Friday 16 October 2009

Quests

The Black and the White is a quest narrative. (I don't think I'm issuing any prospective spoilers in saying that.) And, at the moment, the writing of it feels a lot like a quest, too.

My central character, Martin, has no maps - nobody did in the fourteenth century, maps were political nor topographical - and he is having to navigate from one known point to the next, never knowing what each day's journey is going to bring.

And I'm doing something similar. While I was writing Not One of Us, I used a technique I have used in writing other novels: I had a general outline, I knew where it started and ended and I had a few 'set pieces' that I was working towards. Each new chapter was plotted as I came to it - before I started writing I would map out, spider-diagram fashion - what was going to happen in the next few pages. It helped me to see the themes I was bringing out, some of the conversations I might want the characters to have, the overall flow of the chapter and how it dovetailed in to what had gone before and was going to follow.

I'm not doing that this time.
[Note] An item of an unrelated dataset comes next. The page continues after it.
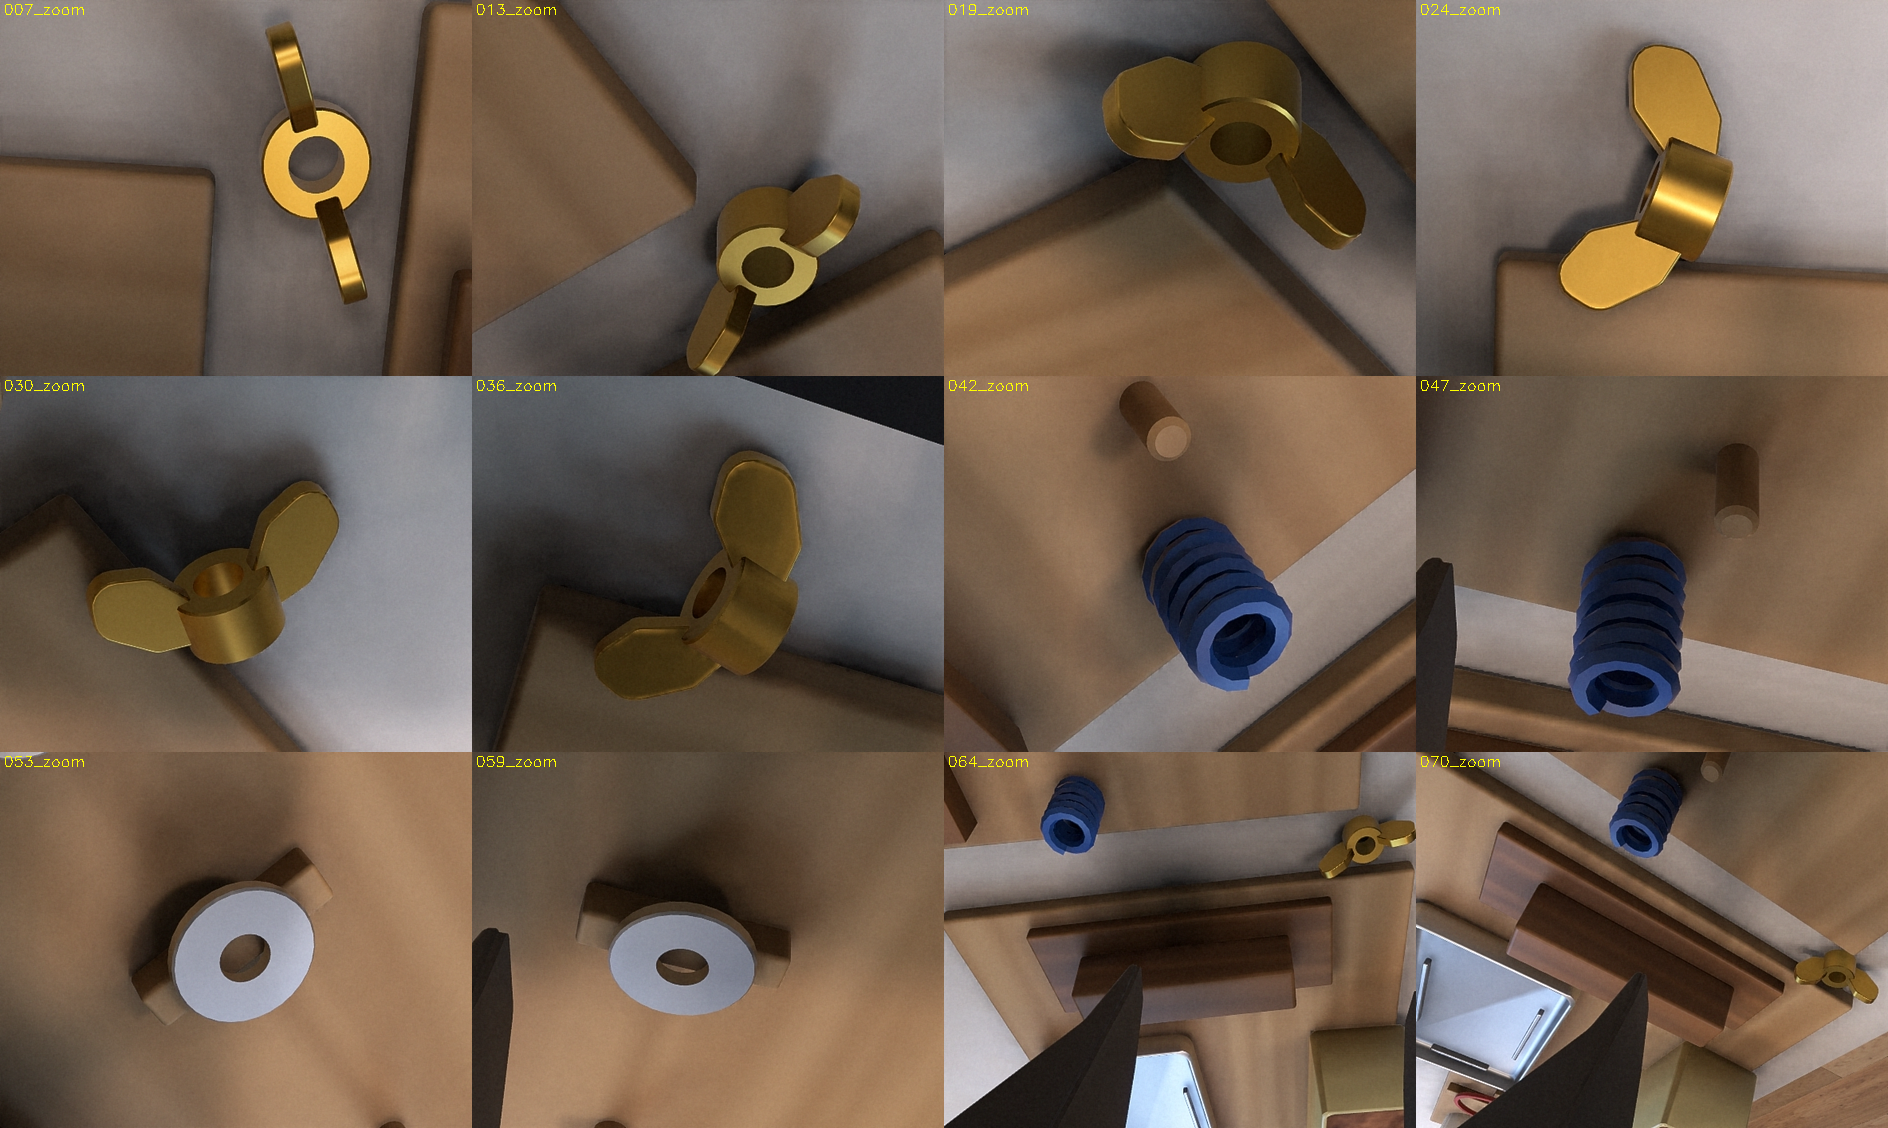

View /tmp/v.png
I didn't actually sit down and decide not to do it like that, I just started writing one day without making a chapter plan and found that things emerged as I was writing which would not have made their way into a spider diagram; so I came to the conclusion that that kind of roughing-out might actually be inhibiting my subconscious. Since this is where I think all my best writing comes from, I decided to give the new, freer, approach a go.

It's having its ups and downs. Like Martin, I'm prone to look up every now and then and think 'where on earth am I and how am I going to get to where I want to be from here?'. But, just as often, I find I'm looking up and thinking 'blimey, didn't know we were going there but I'm glad we did!'

In other respects, my approach is similar to what it's always been. I know the book's end. I know several big things that are going to happen but what happens between them is something the book and I are finding out in our own time.

It's slightly scary. But if I can tap into some of Martin's fear about what's going to happen, that can only be good. Can't it?

3 comments:

Frances Garrood said...

That's more or less what I do, Alis, and while it can sometimes lead to getting horribly stuck, like you, I love the surprises it brings. After all, it's like life, isn't it. Life is largely unplanned (or mine is, anyway) but we still manage to get from A to B (and C and D....). Good luck with it.

Alis said...

Thanks, Frances!

Akasha Savage. said...

Although I've always known how Bathory is going to end - I have pictured that final scene in my mind sooo many times - and I've always known what events will take place along the way, how I actually get from A to B I've left to my characters...they've not let me down so far! I never plan ahead, I just take each chapter as it comes.